Po tym, jak meduza świecąca, której oparzenie powoduje bolesne, ale nie śmiertelne obrażenia, zaczęła dawać o sobie znać na greckich kąpieliskach na początku tego lata, w wodach pojawiła się również meduza śródziemnomorska (Cotylorhiza tuberculata) – jej obecność zarejestrowana została w środę w cieśninie Evripos, w pobliżu miasta Chalkida na Evii.
„Nie jesteśmy zaskoczeni tym widokiem” – wyjaśnił Kathimerini Christos Taklis, biolog morski i kierownik greckiego obserwatorium bioróżnorodności.
„Liczebność meduzy śródziemnomorskiej (Cotylorhiza tuberculata) rośnie co roku o tej porze, od końca lipca do końca września” – dodał, zapewniając, że gatunek ten jest całkowicie nieszkodliwy, a jego oparzenie nie ma prawie żadnego wpływu na ludzki organizm.
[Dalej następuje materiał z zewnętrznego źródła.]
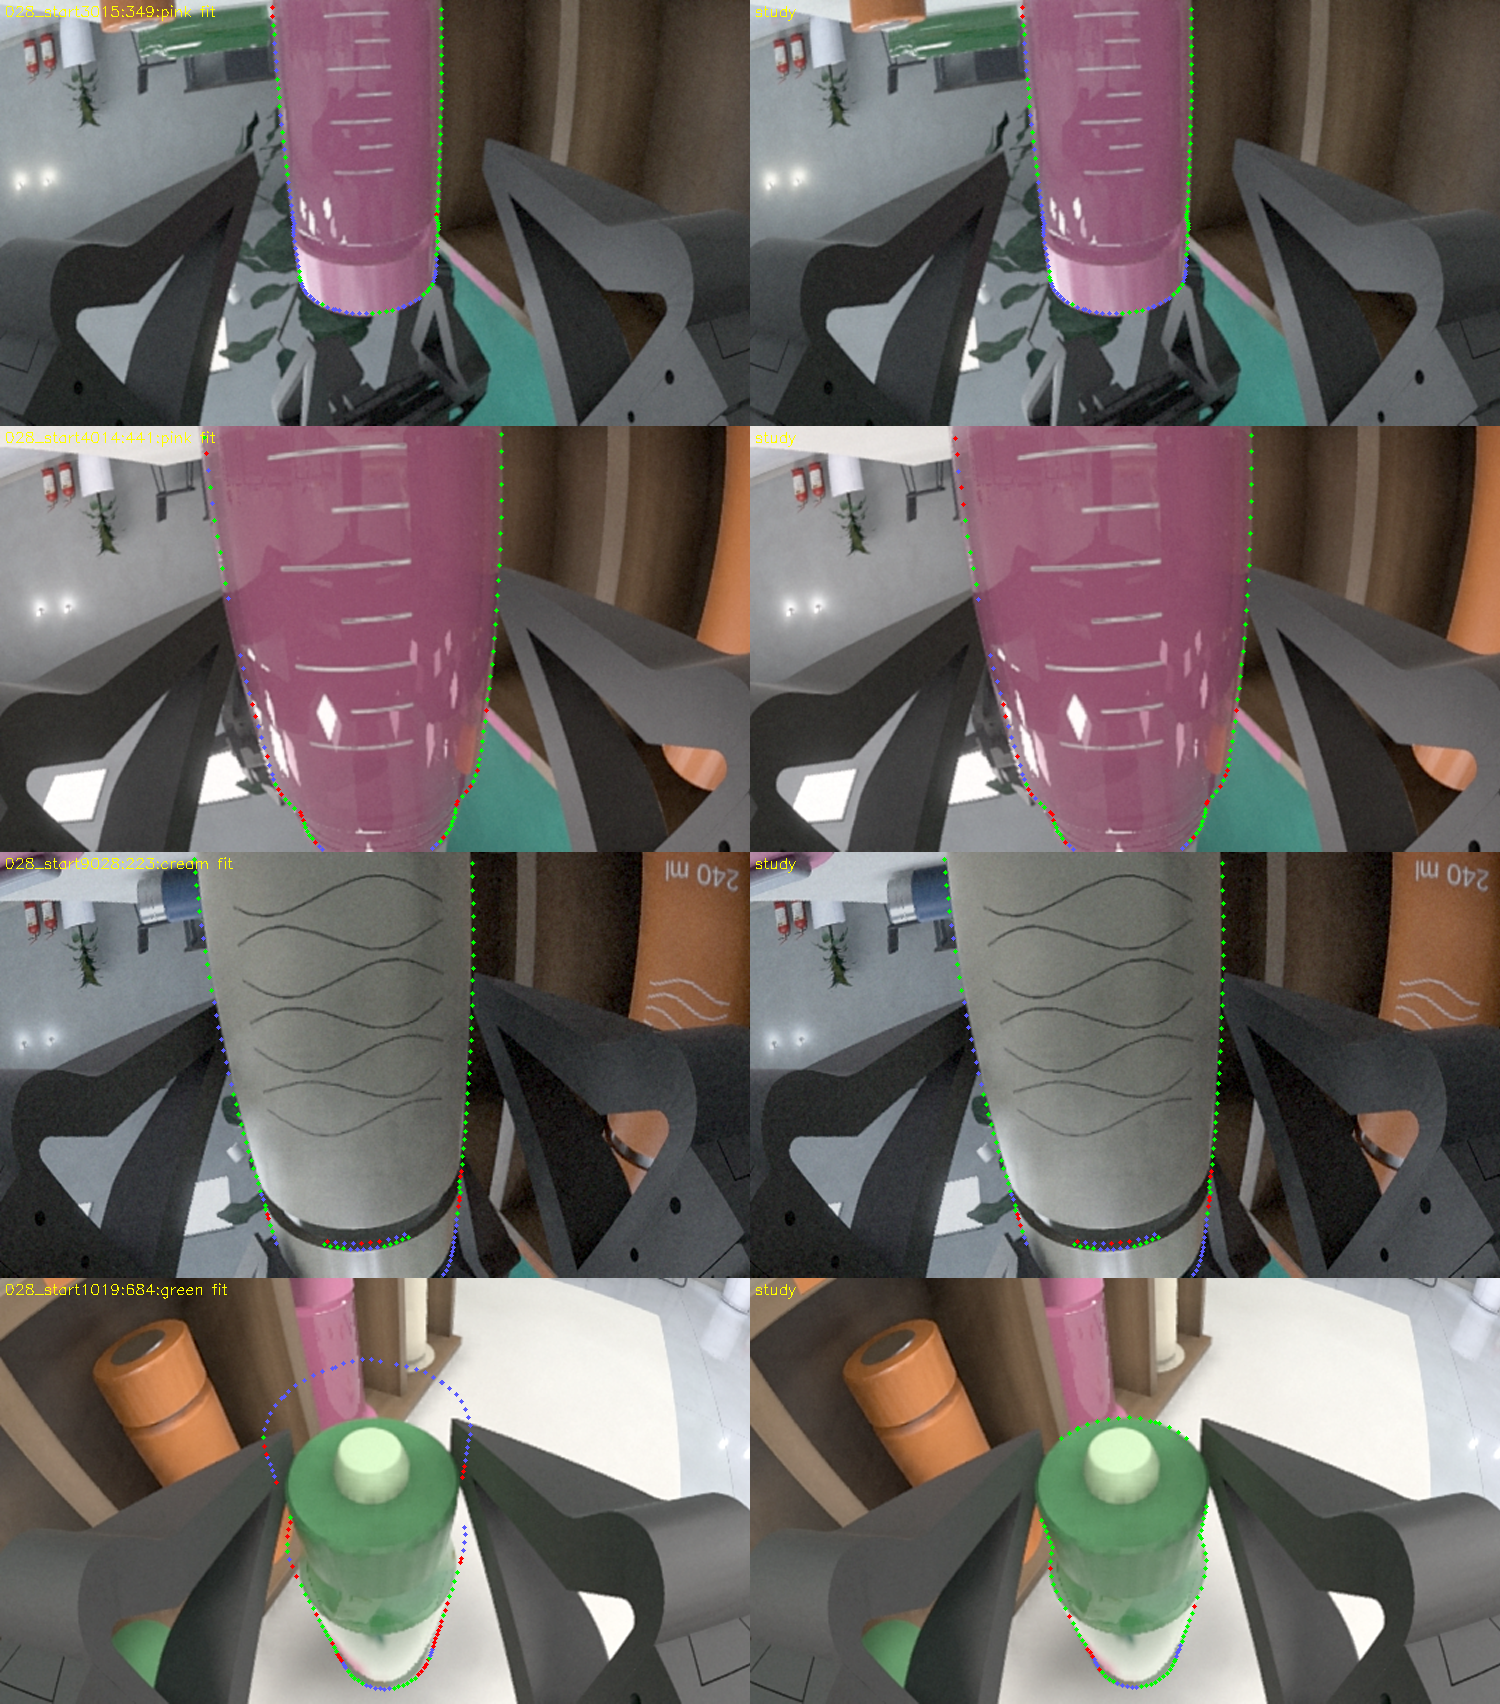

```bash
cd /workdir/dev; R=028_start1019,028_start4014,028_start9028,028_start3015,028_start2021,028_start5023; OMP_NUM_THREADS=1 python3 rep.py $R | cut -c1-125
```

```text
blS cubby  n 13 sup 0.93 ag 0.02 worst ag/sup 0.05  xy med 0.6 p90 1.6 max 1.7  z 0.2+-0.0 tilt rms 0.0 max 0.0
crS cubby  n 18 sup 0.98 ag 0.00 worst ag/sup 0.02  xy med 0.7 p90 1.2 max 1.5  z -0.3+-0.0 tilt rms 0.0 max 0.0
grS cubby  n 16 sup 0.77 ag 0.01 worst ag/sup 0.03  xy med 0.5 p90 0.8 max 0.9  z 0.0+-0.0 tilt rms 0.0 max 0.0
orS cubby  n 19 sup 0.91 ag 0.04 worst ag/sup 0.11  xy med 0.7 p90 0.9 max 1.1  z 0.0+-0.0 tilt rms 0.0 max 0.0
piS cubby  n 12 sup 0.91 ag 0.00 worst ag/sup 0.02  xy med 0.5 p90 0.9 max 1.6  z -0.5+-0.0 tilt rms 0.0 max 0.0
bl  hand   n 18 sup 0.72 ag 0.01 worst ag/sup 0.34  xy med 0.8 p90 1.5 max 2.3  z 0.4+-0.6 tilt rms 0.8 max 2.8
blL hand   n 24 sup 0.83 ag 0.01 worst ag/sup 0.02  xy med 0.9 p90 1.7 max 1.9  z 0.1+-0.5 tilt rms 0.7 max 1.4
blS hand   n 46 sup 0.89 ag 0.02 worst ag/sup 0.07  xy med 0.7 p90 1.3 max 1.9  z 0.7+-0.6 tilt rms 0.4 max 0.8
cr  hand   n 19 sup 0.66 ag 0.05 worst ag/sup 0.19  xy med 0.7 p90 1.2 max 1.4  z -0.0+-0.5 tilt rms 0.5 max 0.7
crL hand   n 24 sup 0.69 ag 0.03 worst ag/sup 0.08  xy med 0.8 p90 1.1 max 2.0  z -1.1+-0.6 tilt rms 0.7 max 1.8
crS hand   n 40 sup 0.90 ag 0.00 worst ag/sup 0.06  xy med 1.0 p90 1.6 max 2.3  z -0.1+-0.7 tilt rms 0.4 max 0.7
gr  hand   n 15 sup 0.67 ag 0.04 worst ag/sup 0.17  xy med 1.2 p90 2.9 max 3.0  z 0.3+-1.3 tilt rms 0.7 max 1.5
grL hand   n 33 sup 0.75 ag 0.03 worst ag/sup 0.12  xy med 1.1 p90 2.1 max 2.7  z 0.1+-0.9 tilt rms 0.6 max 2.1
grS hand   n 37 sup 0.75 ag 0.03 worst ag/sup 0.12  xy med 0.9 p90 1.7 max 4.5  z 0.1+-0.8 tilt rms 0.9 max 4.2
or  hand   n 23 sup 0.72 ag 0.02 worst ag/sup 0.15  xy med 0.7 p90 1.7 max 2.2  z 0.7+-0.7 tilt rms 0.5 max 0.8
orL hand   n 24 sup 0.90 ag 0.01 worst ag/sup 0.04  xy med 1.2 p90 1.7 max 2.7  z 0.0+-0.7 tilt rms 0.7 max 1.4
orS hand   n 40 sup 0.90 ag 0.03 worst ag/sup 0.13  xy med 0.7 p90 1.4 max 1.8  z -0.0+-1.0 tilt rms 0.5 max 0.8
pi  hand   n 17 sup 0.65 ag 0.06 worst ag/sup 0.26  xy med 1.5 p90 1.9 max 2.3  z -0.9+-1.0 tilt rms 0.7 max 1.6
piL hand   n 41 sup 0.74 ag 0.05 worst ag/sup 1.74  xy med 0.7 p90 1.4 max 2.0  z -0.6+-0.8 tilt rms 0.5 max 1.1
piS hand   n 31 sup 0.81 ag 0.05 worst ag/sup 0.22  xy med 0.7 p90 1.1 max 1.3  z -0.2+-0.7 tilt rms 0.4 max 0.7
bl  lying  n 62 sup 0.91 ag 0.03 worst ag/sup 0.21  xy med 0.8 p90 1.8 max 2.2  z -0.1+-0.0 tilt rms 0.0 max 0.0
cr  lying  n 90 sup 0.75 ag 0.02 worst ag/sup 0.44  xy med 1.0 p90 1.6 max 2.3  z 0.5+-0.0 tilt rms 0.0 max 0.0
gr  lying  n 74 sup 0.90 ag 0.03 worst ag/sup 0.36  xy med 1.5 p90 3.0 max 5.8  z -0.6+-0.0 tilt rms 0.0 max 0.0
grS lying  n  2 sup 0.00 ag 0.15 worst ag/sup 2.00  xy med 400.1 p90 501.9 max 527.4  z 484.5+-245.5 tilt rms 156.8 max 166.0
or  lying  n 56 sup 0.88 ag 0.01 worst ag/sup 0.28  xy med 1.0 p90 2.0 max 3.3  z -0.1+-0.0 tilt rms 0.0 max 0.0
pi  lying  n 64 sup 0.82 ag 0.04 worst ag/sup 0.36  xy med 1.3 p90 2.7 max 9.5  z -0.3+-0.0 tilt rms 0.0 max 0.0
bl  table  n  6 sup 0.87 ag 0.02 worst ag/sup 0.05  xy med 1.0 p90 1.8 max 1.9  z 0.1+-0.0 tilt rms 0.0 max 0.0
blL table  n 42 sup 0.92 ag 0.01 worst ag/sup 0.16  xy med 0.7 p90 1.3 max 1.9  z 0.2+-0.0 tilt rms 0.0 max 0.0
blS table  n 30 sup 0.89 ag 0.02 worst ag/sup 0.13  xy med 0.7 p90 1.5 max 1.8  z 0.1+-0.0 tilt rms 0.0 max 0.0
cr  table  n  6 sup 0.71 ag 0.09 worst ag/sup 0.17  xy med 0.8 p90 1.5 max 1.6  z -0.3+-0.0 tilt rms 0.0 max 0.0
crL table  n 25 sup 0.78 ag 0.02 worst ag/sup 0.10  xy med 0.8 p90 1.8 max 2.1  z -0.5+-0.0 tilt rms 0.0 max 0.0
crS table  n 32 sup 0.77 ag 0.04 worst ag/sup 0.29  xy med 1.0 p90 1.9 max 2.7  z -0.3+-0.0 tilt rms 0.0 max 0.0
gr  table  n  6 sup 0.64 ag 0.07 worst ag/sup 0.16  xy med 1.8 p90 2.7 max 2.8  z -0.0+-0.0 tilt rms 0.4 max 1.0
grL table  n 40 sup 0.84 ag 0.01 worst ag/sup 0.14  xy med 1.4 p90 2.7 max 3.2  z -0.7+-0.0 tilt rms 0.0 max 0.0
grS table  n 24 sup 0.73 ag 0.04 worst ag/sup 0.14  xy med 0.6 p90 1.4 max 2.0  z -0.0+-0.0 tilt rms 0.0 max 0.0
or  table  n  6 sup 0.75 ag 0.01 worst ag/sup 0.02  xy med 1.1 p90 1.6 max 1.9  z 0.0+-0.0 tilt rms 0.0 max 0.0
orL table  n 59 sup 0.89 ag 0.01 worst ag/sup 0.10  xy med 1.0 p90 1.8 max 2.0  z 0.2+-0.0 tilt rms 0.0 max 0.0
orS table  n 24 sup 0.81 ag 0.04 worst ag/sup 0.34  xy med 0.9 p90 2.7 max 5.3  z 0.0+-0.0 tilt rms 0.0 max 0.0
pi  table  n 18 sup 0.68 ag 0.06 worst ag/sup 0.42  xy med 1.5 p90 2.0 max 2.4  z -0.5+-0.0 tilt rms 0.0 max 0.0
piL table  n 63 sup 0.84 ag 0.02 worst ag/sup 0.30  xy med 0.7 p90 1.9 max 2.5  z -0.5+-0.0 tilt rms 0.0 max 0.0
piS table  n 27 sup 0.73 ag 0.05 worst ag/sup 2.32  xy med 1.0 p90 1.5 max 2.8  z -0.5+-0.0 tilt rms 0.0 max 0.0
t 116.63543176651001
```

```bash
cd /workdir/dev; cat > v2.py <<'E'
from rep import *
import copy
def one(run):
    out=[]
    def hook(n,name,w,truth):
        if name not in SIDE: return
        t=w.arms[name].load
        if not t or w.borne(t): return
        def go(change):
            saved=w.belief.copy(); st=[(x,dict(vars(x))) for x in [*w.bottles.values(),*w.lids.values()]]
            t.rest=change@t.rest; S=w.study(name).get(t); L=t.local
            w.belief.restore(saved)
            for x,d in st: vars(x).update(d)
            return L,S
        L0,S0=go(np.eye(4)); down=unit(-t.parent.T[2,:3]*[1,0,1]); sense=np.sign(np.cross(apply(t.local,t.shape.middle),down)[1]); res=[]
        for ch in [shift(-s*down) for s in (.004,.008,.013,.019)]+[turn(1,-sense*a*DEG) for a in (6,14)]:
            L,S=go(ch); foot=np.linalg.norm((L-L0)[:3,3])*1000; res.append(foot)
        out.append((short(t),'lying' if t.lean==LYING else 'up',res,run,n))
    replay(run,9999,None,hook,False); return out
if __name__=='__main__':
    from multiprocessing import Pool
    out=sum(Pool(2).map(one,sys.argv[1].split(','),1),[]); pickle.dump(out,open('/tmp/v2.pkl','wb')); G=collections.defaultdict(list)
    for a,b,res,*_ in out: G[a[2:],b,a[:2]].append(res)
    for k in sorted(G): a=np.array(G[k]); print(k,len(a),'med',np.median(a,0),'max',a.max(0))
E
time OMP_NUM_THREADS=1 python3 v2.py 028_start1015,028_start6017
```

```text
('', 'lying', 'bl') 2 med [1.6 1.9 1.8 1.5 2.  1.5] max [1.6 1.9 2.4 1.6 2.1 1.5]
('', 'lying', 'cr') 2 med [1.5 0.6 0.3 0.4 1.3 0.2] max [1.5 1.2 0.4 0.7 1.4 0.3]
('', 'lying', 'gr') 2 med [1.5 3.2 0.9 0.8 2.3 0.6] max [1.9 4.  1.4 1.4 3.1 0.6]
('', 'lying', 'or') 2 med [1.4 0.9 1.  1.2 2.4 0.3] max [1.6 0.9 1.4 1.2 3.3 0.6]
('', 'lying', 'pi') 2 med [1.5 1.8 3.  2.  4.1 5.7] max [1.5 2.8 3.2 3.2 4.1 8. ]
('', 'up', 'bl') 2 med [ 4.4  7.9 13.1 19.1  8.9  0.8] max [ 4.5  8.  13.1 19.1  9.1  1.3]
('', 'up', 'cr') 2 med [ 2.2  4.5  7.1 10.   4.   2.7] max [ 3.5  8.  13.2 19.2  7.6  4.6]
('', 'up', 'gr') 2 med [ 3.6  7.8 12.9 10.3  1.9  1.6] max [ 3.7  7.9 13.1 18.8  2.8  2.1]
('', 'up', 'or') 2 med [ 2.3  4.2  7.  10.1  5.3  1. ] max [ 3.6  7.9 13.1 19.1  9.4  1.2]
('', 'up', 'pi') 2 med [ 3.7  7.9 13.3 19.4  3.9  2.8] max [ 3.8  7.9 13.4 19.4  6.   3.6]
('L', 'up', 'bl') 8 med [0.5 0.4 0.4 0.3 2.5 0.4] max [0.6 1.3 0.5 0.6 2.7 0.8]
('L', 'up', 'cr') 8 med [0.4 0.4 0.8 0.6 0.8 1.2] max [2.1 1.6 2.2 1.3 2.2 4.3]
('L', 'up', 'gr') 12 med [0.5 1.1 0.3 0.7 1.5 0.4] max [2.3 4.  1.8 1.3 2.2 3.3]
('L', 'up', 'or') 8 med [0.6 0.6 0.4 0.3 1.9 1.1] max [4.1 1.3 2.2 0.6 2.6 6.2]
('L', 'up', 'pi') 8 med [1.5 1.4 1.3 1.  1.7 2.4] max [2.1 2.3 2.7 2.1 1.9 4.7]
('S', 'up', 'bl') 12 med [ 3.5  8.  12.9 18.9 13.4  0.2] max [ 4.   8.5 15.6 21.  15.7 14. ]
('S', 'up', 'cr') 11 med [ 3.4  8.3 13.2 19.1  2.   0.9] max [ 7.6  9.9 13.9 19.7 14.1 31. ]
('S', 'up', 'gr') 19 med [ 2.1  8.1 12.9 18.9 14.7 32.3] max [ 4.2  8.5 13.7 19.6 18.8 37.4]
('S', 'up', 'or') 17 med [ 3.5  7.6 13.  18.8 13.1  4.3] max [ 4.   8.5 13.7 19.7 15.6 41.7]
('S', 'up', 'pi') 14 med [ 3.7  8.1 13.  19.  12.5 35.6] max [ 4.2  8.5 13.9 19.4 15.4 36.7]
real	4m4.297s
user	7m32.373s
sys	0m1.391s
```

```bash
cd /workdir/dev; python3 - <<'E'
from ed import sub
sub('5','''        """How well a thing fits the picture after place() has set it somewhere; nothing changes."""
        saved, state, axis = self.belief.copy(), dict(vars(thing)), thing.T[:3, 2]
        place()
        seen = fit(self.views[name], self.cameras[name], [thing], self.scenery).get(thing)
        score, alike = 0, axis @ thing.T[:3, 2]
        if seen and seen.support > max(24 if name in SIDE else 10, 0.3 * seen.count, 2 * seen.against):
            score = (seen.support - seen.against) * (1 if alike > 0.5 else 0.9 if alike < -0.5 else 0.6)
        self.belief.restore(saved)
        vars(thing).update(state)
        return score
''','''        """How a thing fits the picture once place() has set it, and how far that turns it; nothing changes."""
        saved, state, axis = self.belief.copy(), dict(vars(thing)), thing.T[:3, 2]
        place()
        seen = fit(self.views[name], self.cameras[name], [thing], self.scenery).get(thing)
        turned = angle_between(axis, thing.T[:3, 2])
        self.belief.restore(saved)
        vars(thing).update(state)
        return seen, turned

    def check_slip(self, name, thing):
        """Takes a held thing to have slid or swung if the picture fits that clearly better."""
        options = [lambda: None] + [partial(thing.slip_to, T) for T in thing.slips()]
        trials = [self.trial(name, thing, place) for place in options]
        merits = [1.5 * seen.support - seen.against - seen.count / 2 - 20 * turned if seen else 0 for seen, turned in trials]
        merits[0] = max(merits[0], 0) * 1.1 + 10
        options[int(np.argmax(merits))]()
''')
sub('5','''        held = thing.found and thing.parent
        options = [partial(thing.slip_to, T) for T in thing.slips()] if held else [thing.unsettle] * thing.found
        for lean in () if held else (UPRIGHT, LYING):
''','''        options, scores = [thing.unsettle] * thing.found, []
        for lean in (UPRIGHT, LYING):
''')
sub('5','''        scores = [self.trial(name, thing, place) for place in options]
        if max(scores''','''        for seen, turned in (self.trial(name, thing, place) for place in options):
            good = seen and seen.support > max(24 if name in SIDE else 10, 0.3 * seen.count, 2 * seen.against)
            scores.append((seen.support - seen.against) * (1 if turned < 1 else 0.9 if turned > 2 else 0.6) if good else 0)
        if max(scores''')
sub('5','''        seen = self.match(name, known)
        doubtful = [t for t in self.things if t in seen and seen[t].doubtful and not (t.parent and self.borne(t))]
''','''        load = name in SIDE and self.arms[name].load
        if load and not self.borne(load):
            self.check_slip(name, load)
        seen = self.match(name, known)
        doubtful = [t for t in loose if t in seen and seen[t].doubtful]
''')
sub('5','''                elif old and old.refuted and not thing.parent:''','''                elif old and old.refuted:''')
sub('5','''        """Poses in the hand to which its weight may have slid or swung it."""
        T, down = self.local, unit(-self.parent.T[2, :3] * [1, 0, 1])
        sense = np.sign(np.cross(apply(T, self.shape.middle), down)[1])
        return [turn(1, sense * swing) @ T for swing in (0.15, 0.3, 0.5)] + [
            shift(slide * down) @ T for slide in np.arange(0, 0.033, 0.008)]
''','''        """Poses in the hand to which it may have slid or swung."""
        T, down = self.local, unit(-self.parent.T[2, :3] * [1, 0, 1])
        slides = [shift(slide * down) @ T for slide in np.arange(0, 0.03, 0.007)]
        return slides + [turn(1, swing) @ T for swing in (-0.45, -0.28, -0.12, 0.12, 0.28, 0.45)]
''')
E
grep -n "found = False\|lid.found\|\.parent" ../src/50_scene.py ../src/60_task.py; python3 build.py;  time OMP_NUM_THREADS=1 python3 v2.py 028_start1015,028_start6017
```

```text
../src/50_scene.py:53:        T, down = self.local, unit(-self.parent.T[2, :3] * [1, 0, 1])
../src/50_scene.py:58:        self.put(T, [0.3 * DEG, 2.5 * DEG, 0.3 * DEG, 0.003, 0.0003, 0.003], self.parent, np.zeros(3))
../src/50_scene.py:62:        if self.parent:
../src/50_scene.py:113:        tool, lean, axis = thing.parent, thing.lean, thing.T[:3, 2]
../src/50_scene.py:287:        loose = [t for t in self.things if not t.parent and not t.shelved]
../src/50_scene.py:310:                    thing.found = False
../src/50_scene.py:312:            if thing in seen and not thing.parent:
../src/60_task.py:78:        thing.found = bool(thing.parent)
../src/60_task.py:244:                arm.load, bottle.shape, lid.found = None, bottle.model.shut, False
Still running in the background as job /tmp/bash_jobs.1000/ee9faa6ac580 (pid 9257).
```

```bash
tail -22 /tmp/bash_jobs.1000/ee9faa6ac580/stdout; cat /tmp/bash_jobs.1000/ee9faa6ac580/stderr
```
Gatunek ten można znaleźć w wielu obszarach Morza Śródziemnego, a także w wodach Morza Egejskiego i Adriatyku.
„Meduza śródziemnomorska żyje tylko w czystych wodach, zjada plankton i chroni małe ryby, które gniazdują w jej mackach” – powiedział Taklis.
„Jej pojawienie się w Chalkidzie wcale nie jest związane z pojawieniem się meduzy świecącej w ostatnim czasie” – podkreślił, przewidując, że w nadchodzących tygodniach „roje” meduz śródziemnomorskich będzie można spotkać także w innych częściach Grecji.
Liczba meduz świecących uległa jednak znacznemu zmniejszeniu.
„Zwłaszcza na Morzu Egejskim odnotowania jej obecności są bardzo nieliczne” – zauważył.